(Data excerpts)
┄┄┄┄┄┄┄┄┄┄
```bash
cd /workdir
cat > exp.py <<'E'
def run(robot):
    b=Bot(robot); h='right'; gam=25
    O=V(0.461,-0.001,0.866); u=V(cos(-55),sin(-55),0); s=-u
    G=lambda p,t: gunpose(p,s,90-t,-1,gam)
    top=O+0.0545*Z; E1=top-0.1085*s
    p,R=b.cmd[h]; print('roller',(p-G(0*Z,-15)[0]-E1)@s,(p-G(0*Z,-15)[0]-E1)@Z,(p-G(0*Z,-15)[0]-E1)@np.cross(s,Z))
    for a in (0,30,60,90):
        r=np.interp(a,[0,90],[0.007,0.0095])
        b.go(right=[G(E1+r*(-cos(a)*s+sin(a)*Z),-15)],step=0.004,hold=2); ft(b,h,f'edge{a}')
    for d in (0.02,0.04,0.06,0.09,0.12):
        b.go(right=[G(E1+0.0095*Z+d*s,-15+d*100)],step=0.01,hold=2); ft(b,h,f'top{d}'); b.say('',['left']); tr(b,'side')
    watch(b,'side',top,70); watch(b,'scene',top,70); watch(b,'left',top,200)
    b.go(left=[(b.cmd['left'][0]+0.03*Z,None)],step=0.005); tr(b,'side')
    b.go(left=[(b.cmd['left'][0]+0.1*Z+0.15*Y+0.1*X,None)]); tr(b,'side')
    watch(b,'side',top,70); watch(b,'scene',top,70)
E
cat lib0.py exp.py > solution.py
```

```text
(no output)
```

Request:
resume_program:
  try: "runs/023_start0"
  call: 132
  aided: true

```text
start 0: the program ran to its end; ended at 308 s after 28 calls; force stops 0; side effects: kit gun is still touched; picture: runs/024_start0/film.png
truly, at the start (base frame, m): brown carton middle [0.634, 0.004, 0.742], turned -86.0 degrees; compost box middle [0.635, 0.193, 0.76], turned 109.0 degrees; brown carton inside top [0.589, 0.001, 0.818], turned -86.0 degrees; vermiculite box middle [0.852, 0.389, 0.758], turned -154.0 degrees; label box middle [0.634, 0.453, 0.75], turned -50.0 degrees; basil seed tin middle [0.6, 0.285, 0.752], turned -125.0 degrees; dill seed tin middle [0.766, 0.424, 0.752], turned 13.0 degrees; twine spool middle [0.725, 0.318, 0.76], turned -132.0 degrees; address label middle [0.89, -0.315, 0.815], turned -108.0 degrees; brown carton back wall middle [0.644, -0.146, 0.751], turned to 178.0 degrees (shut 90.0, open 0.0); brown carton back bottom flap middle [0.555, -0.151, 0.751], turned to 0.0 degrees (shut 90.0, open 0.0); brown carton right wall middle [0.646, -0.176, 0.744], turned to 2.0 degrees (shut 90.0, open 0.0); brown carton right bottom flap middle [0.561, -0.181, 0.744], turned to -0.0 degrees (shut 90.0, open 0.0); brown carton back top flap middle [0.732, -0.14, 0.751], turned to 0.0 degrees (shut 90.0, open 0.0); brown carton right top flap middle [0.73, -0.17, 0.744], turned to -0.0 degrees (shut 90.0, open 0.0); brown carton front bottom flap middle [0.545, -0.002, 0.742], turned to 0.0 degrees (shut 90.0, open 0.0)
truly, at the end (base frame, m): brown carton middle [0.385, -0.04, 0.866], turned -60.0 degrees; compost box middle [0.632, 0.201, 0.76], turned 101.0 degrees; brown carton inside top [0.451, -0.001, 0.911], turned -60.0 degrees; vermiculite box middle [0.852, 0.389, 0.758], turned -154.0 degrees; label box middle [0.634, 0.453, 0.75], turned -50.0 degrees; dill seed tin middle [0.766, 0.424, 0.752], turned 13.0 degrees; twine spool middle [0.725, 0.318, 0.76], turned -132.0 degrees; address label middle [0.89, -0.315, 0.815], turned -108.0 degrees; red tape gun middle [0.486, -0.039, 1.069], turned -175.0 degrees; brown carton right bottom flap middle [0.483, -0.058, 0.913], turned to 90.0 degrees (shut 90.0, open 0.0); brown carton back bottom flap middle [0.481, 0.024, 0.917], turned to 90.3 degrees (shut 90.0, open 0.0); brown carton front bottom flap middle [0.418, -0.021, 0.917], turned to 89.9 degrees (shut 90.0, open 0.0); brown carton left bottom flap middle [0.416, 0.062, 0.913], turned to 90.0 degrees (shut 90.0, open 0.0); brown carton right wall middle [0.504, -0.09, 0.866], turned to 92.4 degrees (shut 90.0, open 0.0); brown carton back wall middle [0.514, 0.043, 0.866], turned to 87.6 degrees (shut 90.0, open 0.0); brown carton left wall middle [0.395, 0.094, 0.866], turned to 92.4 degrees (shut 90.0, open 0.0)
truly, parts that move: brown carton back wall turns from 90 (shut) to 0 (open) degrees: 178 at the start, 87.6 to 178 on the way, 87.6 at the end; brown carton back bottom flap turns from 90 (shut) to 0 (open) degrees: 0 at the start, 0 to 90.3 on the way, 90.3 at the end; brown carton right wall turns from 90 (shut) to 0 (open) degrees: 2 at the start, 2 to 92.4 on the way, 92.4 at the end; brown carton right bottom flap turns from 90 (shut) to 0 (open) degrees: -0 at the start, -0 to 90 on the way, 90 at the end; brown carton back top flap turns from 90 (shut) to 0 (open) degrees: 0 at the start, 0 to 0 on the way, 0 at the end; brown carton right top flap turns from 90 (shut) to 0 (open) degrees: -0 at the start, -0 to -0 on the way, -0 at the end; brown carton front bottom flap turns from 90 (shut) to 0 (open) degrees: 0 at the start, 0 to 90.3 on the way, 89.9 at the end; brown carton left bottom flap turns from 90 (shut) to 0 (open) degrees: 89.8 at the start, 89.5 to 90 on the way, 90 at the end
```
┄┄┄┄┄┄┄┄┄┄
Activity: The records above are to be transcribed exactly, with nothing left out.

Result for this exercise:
```bash
cd /workdir
cat > exp.py <<'E'
def run(robot):
    b=Bot(robot); h='right'; gam=25
    O=V(0.461,-0.001,0.866); u=V(cos(-55),sin(-55),0); s=-u
    G=lambda p,t: gunpose(p,s,90-t,-1,gam)
    top=O+0.0545*Z; E1=top-0.1085*s
    p,R=b.cmd[h]; print('roller',(p-G(0*Z,-15)[0]-E1)@s,(p-G(0*Z,-15)[0]-E1)@Z,(p-G(0*Z,-15)[0]-E1)@np.cross(s,Z))
    for a in (0,30,60,90):
        r=np.interp(a,[0,90],[0.007,0.0095])
        b.go(right=[G(E1+r*(-cos(a)*s+sin(a)*Z),-15)],step=0.004,hold=2); ft(b,h,f'edge{a}')
    for d in (0.02,0.04,0.06,0.09,0.12):
        b.go(right=[G(E1+0.0095*Z+d*s,-15+d*100)],step=0.01,hold=2); ft(b,h,f'top{d}'); b.say('',['left']); tr(b,'side')
    watch(b,'side',top,70); watch(b,'scene',top,70); watch(b,'left',top,200)
    b.go(left=[(b.cmd['left'][0]+0.03*Z,None)],step=0.005); tr(b,'side')
    b.go(left=[(b.cmd['left'][0]+0.1*Z+0.15*Y+0.1*X,None)]); tr(b,'side')
    watch(b,'side',top,70); watch(b,'scene',top,70)
E
cat lib0.py exp.py > solution.py
```

```text
(no output)
```

Request:
resume_program:
  try: "runs/023_start0"
  call: 132
  aided: true

```text
start 0: the program ran to its end; ended at 308 s after 28 calls; force stops 0; side effects: kit gun is still touched; picture: runs/024_start0/film.png
truly, at the start (base frame, m): brown carton middle [0.634, 0.004, 0.742], turned -86.0 degrees; compost box middle [0.635, 0.193, 0.76], turned 109.0 degrees; brown carton inside top [0.589, 0.001, 0.818], turned -86.0 degrees; vermiculite box middle [0.852, 0.389, 0.758], turned -154.0 degrees; label box middle [0.634, 0.453, 0.75], turned -50.0 degrees; basil seed tin middle [0.6, 0.285, 0.752], turned -125.0 degrees; dill seed tin middle [0.766, 0.424, 0.752], turned 13.0 degrees; twine spool middle [0.725, 0.318, 0.76], turned -132.0 degrees; address label middle [0.89, -0.315, 0.815], turned -108.0 degrees; brown carton back wall middle [0.644, -0.146, 0.751], turned to 178.0 degrees (shut 90.0, open 0.0); brown carton back bottom flap middle [0.555, -0.151, 0.751], turned to 0.0 degrees (shut 90.0, open 0.0); brown carton right wall middle [0.646, -0.176, 0.744], turned to 2.0 degrees (shut 90.0, open 0.0); brown carton right bottom flap middle [0.561, -0.181, 0.744], turned to -0.0 degrees (shut 90.0, open 0.0); brown carton back top flap middle [0.732, -0.14, 0.751], turned to 0.0 degrees (shut 90.0, open 0.0); brown carton right top flap middle [0.73, -0.17, 0.744], turned to -0.0 degrees (shut 90.0, open 0.0); brown carton front bottom flap middle [0.545, -0.002, 0.742], turned to 0.0 degrees (shut 90.0, open 0.0)
truly, at the end (base frame, m): brown carton middle [0.385, -0.04, 0.866], turned -60.0 degrees; compost box middle [0.632, 0.201, 0.76], turned 101.0 degrees; brown carton inside top [0.451, -0.001, 0.911], turned -60.0 degrees; vermiculite box middle [0.852, 0.389, 0.758], turned -154.0 degrees; label box middle [0.634, 0.453, 0.75], turned -50.0 degrees; dill seed tin middle [0.766, 0.424, 0.752], turned 13.0 degrees; twine spool middle [0.725, 0.318, 0.76], turned -132.0 degrees; address label middle [0.89, -0.315, 0.815], turned -108.0 degrees; red tape gun middle [0.486, -0.039, 1.069], turned -175.0 degrees; brown carton right bottom flap middle [0.483, -0.058, 0.913], turned to 90.0 degrees (shut 90.0, open 0.0); brown carton back bottom flap middle [0.481, 0.024, 0.917], turned to 90.3 degrees (shut 90.0, open 0.0); brown carton front bottom flap middle [0.418, -0.021, 0.917], turned to 89.9 degrees (shut 90.0, open 0.0); brown carton left bottom flap middle [0.416, 0.062, 0.913], turned to 90.0 degrees (shut 90.0, open 0.0); brown carton right wall middle [0.504, -0.09, 0.866], turned to 92.4 degrees (shut 90.0, open 0.0); brown carton back wall middle [0.514, 0.043, 0.866], turned to 87.6 degrees (shut 90.0, open 0.0); brown carton left wall middle [0.395, 0.094, 0.866], turned to 92.4 degrees (shut 90.0, open 0.0)
truly, parts that move: brown carton back wall turns from 90 (shut) to 0 (open) degrees: 178 at the start, 87.6 to 178 on the way, 87.6 at the end; brown carton back bottom flap turns from 90 (shut) to 0 (open) degrees: 0 at the start, 0 to 90.3 on the way, 90.3 at the end; brown carton right wall turns from 90 (shut) to 0 (open) degrees: 2 at the start, 2 to 92.4 on the way, 92.4 at the end; brown carton right bottom flap turns from 90 (shut) to 0 (open) degrees: -0 at the start, -0 to 90 on the way, 90 at the end; brown carton back top flap turns from 90 (shut) to 0 (open) degrees: 0 at the start, 0 to 0 on the way, 0 at the end; brown carton right top flap turns from 90 (shut) to 0 (open) degrees: -0 at the start, -0 to -0 on the way, -0 at the end; brown carton front bottom flap turns from 90 (shut) to 0 (open) degrees: 0 at the start, 0 to 90.3 on the way, 89.9 at the end; brown carton left bottom flap turns from 90 (shut) to 0 (open) degrees: 89.8 at the start, 89.5 to 90 on the way, 90 at the end
```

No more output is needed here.